Meros devaneios tolos (Parte II)
Eram vinte horas e trinta minutos de uma terça-feira, e estava eu feito um retardado procurando em todos os cantos do meu trabalho uma sacola de loja popular para poder enfiar minhas tralhas, e encontrei uma jogada no canto, dentro dela coloquei camisa, calça e esperança, deixei de fora apenas à coragem para seguir rumo a minha casa.
Por sorte na saída consegui uma carona e cheguei até minha casa a tempo de ver o final do ultimo bloco no Jornal Nacional. Sem dar muita importância ao noticiário corri pra cozinha e vi que nada tinha para comer a não ser um arroz novo, porém queimado, e um feijão velho, porém quente. Diante tanta opção optei por nenhuma. Quis apenas o rivotril que havia furtado do meu avô na noite anterior, mas tamanho cansaço não foi necessário tomá-lo.

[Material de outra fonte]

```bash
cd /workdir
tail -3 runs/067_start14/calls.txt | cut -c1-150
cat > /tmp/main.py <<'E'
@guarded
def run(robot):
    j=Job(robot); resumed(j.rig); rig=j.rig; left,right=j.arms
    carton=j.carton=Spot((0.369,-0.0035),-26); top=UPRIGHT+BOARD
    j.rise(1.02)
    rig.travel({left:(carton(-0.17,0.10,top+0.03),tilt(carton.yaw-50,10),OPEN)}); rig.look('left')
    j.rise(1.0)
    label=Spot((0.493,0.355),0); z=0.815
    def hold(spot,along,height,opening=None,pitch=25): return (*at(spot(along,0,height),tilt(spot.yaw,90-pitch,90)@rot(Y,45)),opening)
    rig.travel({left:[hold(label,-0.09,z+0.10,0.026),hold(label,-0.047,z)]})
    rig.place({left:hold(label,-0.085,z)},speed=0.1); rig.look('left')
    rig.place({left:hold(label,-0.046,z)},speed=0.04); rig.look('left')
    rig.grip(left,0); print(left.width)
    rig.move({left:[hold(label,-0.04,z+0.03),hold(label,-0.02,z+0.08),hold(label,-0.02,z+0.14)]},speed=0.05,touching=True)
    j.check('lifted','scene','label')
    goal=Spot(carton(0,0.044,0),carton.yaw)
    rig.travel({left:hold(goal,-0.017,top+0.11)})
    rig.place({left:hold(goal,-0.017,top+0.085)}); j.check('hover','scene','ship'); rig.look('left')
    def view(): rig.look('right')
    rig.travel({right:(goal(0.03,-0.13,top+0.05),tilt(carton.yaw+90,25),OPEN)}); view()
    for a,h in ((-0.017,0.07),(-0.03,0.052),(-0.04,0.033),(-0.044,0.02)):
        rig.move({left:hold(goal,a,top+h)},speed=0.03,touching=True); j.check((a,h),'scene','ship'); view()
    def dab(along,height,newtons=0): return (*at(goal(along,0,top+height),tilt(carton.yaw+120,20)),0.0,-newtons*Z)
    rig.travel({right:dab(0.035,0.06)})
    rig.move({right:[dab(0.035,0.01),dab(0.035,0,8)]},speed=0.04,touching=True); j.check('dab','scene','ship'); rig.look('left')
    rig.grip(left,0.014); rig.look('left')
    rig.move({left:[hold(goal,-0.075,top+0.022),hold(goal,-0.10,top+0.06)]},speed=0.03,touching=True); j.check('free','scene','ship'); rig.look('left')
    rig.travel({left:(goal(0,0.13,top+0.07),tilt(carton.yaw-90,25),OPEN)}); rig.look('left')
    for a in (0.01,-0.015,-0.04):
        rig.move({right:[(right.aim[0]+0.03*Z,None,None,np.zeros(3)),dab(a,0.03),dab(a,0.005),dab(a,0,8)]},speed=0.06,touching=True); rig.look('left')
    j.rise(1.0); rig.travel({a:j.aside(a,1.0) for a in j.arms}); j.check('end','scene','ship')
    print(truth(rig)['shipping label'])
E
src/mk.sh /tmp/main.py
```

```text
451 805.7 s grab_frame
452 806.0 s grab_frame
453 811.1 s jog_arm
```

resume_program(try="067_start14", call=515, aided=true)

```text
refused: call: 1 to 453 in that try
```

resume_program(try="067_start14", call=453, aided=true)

Por hora tomei só metade, pois infelizmente teria que acordar às seis horas e quarenta e cinco minutos da manhã do dia seguinte e se caso tomasse um inteiro iria dormir antes mesmo de sonhar e só Deus sabe quando acordar. Do trajeto da cozinha para o quarto, passando pela sala e trocando meia dúzia de palavras com minha mãe meus olhos já balançaram, era o sono vindo. Que sensação maravilhosa, era quase um orgasmo, era um êxtase, só queria minha cama e minha coberta quentinha para apagar, fechar os olhos e me entregar de corpo e alma aos braços de Morpheu.
Contudo repousei minha cabeça sobre o travesseiro e estranhamente ouvia na casa vizinha tocar o DVD da Maria Gadú, que, por mais que eu goste, naquele momento me irritava profundamente, pois me atrapalhava de dormir. Bloqueava meu sono, criava asas aos meus pensamentos.
Sem opção tapei os ouvidos com o travesseiro e comecei há pensar demais sobre meus dias e o porquê de tão repentinamente ter sentido que os mesmos estavam sendo irritantemente inútil. Não sabia dizer se minha frustração momentânea era devido à faculdade que está um porre, ao trabalho que está um porre ou ao namoro que apesar de tanto amor simplesmente não está. Comecei a me questionar.
Foi então misturou questionamentos, com rivotril, com o sono proveniente ao rivotril, com a fome que corroia meu estômago, com sonhos encubados pelos questionamentos e pra piorar ainda tocavam as músicas da Maria Gadú. Por fim, do nada, simplesmente apaguei. Acordei hoje às seis horas e quarenta e cinco minutos de uma quarta-feira, mas resolvi que só levantaria as sete.